Septembre a aussi sifflé la fin d’une autre récréation. Vous avez peu entendu parlé de la fonte de la banquise cette année, alors que ce mois marque habituellement le minimum de sa superficie ! Il est pourtant facile de suivre sur les sites officiels son évolution jours après jours.

    Après le coup de chaleur de 2007, la superficie minimale de la banquise était supérieure de 1 millions de Km2 en 2008. En 2009 il faut ajouter encore un ½ millions. Au moins 3 années ont connu des glaces Arctiques moins étendues que 2009, 2006, 2007 et 2008. Elles se reconstituent lentement !

Ces dernières années on évoquait la création de routes maritimes dans l’Océan Arctique le long de côtes Canadiennes et Sibériennes. En 2009, les glaces ont continué d’occuper le détroit de Barrow du côté canadien et elles sont restées arrimées aux îles russes de Severnaia et Zemlia, donc ces voies de passages sont restées englacées et fermées.

   Enfin, dès la mi septembre, la superficie maritime englacée a commencé à croître à nouveau, alors que pendant les années précédentes la fonte avait continué jusqu’à la fin de septembre en 2008 et encore plus tard en 2006 et 2007.

Septembre 2009 a donc bien sonné la fin de la récréation de la diminution anormale de la superficie de la banquise arctique.

    A une époque où la climatologie est devenu un enjeu de pouvoir politique, pendant une année où le problème est exacerbé par la proximité de prochaines conférences décisives, certains lobby utilisent tous les moyens possibles pour tenter de faire progresser leur cause quitte à écorner un peu les réalités, à profiter d’apparences, d’impressions plus que de véritables mesures scientifiques moins favorables à leurs thèses ou à taire les aspects un peu dérangeants. Septembre dans le cadre de la préparation de la prochaine conférence en est un excellent exemple. Il s’agit de préparer ou de motiver les foules, les politiques et les grands dirigeants de la planète qui ne sont pas toujours avertis des subtilités des observations climatiques.

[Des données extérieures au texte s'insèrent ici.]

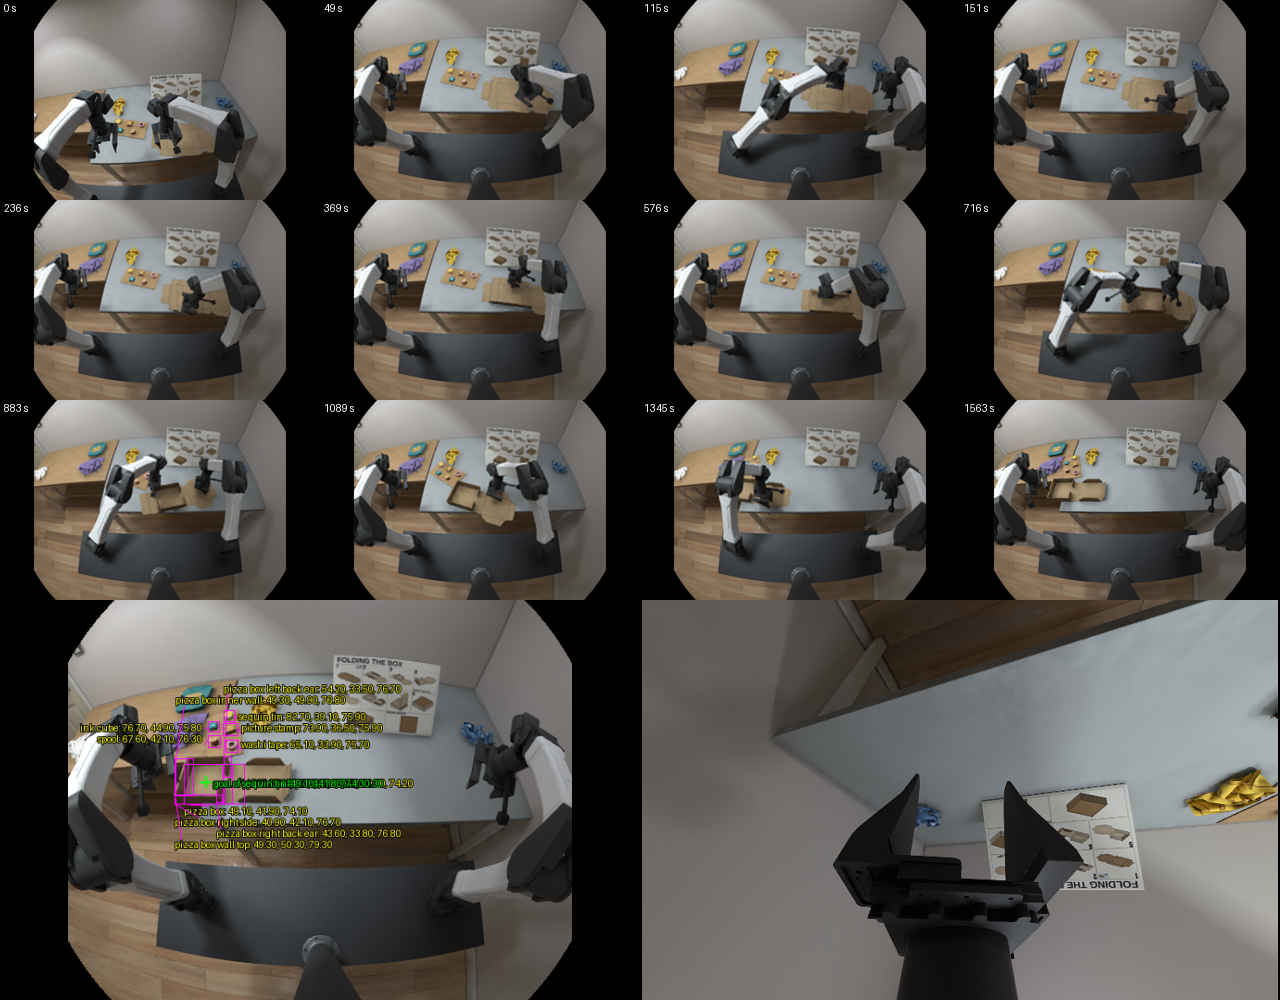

Gérard vous donne rendez vous samedi prochain sur les Ondes ou le site  de radio Espérance 13 h 15, texte repris sur ZOOM 42.Fr et  ce blog : http://gesta.over-blog.com

 

Gérard Staron  « L’hiver dans le massif central » Thèse de doctorat d’état, publications de l’Université de Saint Etienne (1993)

Je viens d’apprendre incidemment par Internet qu’elle venait de faire, semble-t-il, car je ne suis pas officiellement informé, l’objet d’une 4ème impression par l’Université de Saint Etienne à son seul avantage !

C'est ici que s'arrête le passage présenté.